5.Periode 2014 – sekarang
Diluncurkan Jaminan Kesehatan Nasional (JKN) pada tahun 2014, sejak tahun 2014 pasar farmasi Indonesia mengalami evolusi secara signifikan. Karena sebenarnya JKN dinilai cukup mengganggu industri farmasi dalam negeri, meskipun mampu memperluas cakupan pasar dan menyediakan akses layanan dan perawatan kesehatan bagi masyarakat luas. Hal ini disebabkan karena pemerintah menetapkannya harga yang cukup ketat untuk obat-obatan yang diterima dalam JKN, dan bahkan sebagian obat-obatan ini kemudian disediakan secara gratis untuk warga negara yang memenuhi syarat saat berobat.
Akibatnya, jumlah pasien JKN terus meningkat pesat sedangkan jumlah pasien yang menanggung biaya pengobatannya sendiri justru menjadi cenderung stagnan. Walaupun pada akhirnya banyak pasien yang akhirnya lebih memilih menanggung biaya kesehatan sendiri karena tak ingin berlama-lama menunggu saat memanfaatkan JKN.

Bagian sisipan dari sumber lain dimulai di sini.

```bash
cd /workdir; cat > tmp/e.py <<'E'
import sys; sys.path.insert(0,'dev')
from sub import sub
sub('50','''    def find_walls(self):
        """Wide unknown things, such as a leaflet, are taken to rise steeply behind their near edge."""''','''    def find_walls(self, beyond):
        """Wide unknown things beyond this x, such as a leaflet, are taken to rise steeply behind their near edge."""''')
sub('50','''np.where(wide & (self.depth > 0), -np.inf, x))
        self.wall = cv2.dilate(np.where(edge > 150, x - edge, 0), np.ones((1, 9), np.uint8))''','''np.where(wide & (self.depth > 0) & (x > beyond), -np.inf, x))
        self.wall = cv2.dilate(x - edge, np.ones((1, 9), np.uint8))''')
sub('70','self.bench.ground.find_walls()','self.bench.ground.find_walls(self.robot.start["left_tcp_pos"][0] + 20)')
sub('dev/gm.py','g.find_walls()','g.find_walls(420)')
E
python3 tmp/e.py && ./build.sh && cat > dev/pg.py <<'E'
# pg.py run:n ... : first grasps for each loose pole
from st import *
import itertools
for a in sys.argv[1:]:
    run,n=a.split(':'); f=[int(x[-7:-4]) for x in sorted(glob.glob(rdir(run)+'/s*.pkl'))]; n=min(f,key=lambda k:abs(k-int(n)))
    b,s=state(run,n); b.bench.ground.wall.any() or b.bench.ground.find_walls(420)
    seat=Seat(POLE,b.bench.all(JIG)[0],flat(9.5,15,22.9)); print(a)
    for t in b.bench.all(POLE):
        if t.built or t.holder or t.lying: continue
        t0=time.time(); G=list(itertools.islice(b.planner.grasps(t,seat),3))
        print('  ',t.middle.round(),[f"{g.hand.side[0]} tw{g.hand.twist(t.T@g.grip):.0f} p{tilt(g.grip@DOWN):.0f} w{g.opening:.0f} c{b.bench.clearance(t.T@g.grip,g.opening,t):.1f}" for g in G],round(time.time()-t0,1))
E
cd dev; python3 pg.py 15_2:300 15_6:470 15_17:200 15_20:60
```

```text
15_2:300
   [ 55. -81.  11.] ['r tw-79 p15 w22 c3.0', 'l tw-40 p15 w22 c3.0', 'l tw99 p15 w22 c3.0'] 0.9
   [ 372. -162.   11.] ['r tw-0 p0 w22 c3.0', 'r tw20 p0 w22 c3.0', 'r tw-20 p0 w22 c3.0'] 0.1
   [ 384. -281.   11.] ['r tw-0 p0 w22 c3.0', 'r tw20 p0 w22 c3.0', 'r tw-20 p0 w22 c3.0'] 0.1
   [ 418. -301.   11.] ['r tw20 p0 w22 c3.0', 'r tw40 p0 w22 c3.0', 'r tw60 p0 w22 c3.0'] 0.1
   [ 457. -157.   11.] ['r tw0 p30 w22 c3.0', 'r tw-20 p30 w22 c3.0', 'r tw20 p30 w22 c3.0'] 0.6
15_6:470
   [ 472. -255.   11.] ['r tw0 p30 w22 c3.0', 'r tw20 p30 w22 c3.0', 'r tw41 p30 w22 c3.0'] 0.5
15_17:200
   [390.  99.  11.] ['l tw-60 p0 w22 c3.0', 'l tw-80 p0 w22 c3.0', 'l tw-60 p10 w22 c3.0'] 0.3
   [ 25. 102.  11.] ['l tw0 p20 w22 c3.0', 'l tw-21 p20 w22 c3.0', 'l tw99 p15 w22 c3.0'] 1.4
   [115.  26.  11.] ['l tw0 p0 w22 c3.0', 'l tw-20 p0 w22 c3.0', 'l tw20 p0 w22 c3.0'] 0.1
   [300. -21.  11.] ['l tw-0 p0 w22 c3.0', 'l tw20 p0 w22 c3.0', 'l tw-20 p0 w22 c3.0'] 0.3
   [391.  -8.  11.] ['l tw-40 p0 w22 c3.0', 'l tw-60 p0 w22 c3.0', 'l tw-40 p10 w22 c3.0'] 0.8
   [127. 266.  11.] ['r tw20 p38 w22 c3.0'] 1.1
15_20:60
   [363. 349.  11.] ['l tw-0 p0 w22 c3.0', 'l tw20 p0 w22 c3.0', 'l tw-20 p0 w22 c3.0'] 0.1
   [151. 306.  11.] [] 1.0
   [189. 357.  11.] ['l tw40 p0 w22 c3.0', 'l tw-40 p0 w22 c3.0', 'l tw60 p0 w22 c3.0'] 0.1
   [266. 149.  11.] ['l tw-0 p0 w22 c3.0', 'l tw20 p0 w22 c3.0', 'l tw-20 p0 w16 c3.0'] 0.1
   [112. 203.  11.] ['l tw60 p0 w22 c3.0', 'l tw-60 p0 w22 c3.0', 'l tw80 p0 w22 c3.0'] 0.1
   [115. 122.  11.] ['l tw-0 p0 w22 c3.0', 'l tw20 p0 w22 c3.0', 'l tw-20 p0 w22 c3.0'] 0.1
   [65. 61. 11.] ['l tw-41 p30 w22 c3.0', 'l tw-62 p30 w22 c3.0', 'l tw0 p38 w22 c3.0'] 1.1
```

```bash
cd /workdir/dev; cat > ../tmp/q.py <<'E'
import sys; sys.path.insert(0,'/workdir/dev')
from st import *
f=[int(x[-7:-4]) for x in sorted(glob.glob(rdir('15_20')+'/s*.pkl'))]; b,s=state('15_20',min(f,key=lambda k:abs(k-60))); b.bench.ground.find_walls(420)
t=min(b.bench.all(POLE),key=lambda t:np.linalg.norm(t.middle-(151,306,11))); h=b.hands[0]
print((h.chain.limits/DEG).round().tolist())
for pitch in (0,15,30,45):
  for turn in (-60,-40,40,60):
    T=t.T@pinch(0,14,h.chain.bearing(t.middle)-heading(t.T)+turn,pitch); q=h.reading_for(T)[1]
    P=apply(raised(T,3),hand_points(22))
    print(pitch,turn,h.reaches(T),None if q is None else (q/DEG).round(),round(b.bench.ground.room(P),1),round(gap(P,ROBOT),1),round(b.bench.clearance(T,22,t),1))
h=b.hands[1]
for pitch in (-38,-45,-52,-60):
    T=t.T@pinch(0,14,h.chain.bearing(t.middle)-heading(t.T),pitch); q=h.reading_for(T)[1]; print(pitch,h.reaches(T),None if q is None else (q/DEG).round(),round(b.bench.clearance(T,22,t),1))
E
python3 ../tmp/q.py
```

6.Perkembangan Industri Farmasi di Saat Pandemi Covid-19
Wabah COVID-19 ini sebenarnya menciptakan peluang untuk mendorong produksi farmasi dalam negeri. Namun akibat ketergantungan pada bahan baku impor yang sekitar 60 persennya diimpor dari Cina, maka pandemi Covid 19 justru menurunkan produksi industri farmasi Indonesia hingga 60 persen di bulan Mei 2020. Efek positif pandemi Covid-19 bagi industri farmasi adalah adanya relaksasi aturan yang sangat membantu industri farmasi.
Pandemi COVID-19 yang terjadi mulai awal tahun 2020 menjadikan kebutuhan akan vitamin, suplemen dan obat herbal untuk meningkatkan daya tahan tubuh secara umum meningkat, sehingga industri farmasi yang bermain di sektor tersebut memperoleh pertumbuhan yang cukup besar, ditandai dengan PDB Industri Kimia, Farmasi dan Obat Tradisional yang tumbuh paling tinggi di antara 15 (lima belas) kelompok Industri Pengolahan Nonmigas pada 2020, yaitu mencapai 9,39% (yoy), pertumbuhan ini juga meningkat dibandingkan tahun 2019 yaitu sebesar 8,48% (yoy). Kontribusi Industri Kimia, Farmasi dan Obat Tradisonal juga meningkat pada 2020 sebesar 10,75% terhadap PDB Industri Pengolahan Nonmigas dibanding kontribusi sebesar 9,56% di tahun 2019. Sepanjang tahun 2020, permintaan komoditas farmasi dan alat kesehatan mengalami peningkatan signifikan sebagai respon dari masyarakat maupun pemerintah untuk mengantisipasi dan mengatasi Pandemi COVID-19. Peningkatan penjualan tertinggi yaitu pada komoditas personal protective sebesar 50,3% dari sebelumnya hanya sebesar 0,1%. Sedangkan peningkatan permintaan terbesar komoditas kesehatan yaitu untuk masker sebesar 12,6%, hand sanitizer 3,1% dan handsoap 2,1%.